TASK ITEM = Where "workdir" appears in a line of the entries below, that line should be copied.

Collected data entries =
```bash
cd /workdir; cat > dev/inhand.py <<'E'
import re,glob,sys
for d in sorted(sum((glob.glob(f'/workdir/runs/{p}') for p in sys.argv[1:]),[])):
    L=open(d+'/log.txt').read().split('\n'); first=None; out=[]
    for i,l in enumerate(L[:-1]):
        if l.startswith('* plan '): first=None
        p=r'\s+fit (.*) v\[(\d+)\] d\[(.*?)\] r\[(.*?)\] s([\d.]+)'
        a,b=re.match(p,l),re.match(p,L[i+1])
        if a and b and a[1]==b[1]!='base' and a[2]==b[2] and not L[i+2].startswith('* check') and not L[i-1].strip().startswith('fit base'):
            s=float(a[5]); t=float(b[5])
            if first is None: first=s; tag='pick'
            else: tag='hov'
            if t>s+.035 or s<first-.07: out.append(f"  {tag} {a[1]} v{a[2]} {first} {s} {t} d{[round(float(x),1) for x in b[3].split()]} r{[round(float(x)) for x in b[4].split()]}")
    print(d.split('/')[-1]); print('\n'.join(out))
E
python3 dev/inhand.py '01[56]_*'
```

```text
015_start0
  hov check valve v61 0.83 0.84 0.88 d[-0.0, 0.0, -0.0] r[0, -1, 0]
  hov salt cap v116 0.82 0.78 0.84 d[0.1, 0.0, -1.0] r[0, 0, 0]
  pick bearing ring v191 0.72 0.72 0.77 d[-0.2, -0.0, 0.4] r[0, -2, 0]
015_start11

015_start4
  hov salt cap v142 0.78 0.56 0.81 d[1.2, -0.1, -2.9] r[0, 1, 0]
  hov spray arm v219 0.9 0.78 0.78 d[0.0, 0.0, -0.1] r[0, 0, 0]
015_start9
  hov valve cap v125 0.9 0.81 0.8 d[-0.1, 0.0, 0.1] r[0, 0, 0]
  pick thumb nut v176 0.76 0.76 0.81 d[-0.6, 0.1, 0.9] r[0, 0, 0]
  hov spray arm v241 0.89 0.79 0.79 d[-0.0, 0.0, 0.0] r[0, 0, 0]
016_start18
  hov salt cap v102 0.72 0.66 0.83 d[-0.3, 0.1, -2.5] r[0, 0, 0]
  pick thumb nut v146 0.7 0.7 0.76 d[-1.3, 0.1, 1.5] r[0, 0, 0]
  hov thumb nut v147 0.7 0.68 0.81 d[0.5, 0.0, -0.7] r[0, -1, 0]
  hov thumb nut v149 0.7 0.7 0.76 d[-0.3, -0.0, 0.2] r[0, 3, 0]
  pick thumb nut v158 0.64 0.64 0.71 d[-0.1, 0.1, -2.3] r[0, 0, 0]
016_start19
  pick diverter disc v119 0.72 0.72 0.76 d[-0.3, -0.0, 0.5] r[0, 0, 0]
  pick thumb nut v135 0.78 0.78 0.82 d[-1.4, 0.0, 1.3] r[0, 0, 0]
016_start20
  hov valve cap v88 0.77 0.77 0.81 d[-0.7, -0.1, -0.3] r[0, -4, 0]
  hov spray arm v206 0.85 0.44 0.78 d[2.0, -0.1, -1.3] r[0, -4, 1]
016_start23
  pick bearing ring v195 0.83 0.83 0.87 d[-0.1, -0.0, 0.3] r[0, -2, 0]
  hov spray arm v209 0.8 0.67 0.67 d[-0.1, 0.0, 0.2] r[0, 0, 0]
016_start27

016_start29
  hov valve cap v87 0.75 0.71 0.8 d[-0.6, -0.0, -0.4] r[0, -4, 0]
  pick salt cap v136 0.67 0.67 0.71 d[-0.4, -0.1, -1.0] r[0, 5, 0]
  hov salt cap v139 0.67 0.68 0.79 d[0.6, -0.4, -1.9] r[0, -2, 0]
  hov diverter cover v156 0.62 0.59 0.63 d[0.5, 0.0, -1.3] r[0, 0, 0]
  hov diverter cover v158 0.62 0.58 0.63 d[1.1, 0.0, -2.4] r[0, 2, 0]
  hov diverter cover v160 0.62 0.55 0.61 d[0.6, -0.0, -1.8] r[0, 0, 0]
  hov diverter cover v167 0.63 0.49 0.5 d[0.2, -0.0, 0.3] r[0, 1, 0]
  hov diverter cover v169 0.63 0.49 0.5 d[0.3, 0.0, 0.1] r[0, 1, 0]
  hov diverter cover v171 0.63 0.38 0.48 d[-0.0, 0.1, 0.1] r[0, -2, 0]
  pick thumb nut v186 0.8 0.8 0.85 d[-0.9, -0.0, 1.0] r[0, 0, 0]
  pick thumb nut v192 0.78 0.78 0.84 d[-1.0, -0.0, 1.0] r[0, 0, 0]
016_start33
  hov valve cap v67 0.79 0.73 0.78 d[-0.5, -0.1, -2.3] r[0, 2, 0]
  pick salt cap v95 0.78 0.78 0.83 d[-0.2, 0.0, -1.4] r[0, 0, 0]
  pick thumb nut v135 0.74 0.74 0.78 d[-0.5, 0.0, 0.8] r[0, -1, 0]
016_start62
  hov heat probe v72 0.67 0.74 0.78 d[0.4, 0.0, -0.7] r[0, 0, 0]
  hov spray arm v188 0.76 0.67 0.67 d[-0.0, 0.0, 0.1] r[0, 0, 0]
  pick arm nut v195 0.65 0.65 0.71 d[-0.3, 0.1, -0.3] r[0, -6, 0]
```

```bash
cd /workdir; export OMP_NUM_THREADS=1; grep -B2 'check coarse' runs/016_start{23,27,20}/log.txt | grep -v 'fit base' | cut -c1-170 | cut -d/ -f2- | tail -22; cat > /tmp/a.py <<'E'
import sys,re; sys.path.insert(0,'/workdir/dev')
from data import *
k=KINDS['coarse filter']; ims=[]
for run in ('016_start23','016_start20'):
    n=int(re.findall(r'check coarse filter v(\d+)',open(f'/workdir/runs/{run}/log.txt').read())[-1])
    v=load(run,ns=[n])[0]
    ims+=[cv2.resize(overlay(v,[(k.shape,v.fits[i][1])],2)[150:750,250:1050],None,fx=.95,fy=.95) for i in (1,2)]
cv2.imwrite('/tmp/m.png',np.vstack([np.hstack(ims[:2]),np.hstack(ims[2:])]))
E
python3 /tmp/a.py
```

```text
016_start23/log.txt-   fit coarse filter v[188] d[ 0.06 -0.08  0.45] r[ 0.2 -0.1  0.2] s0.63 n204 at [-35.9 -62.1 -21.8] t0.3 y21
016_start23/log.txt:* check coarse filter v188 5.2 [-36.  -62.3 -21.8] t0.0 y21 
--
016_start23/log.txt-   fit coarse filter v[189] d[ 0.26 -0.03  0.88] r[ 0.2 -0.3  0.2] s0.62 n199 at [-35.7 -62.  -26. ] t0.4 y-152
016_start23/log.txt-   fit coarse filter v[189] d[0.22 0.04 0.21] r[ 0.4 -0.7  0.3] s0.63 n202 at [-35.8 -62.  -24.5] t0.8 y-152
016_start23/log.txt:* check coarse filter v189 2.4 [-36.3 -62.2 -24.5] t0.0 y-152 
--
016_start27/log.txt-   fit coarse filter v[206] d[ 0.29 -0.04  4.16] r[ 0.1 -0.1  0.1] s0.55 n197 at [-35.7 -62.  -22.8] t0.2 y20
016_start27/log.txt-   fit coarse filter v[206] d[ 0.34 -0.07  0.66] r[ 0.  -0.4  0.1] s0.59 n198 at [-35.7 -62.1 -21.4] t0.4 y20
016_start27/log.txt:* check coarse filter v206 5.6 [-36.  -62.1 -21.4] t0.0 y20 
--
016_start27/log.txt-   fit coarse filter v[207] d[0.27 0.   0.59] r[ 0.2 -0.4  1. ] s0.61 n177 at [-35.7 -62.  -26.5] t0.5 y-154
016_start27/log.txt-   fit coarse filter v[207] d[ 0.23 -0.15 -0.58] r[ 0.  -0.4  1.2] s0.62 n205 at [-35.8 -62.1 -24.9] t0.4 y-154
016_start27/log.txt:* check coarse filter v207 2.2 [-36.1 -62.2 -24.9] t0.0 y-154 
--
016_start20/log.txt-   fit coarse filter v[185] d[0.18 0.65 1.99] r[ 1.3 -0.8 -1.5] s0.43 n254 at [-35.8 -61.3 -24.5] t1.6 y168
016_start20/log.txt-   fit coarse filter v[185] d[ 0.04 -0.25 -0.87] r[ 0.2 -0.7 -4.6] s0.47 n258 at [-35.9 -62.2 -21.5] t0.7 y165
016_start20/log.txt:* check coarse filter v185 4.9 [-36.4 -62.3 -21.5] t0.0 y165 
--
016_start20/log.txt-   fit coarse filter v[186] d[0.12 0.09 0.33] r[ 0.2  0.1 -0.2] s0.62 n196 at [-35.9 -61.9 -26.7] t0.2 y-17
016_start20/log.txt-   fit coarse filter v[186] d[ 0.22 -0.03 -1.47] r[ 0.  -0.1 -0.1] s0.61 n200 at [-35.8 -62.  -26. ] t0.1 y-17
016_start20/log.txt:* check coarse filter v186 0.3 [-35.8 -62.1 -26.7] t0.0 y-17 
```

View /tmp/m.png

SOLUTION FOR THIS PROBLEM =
cd /workdir; cat > dev/inhand.py <<'E'
for d in sorted(sum((glob.glob(f'/workdir/runs/{p}') for p in sys.argv[1:]),[])):
cd /workdir; export OMP_NUM_THREADS=1; grep -B2 'check coarse' runs/016_start{23,27,20}/log.txt | grep -v 'fit base' | cut -c1-170 | cut -d/ -f2- | tail -22; cat > /tmp/a.py <<'E'
import sys,re; sys.path.insert(0,'/workdir/dev')
    n=int(re.findall(r'check coarse filter v(\d+)',open(f'/workdir/runs/{run}/log.txt').read())[-1])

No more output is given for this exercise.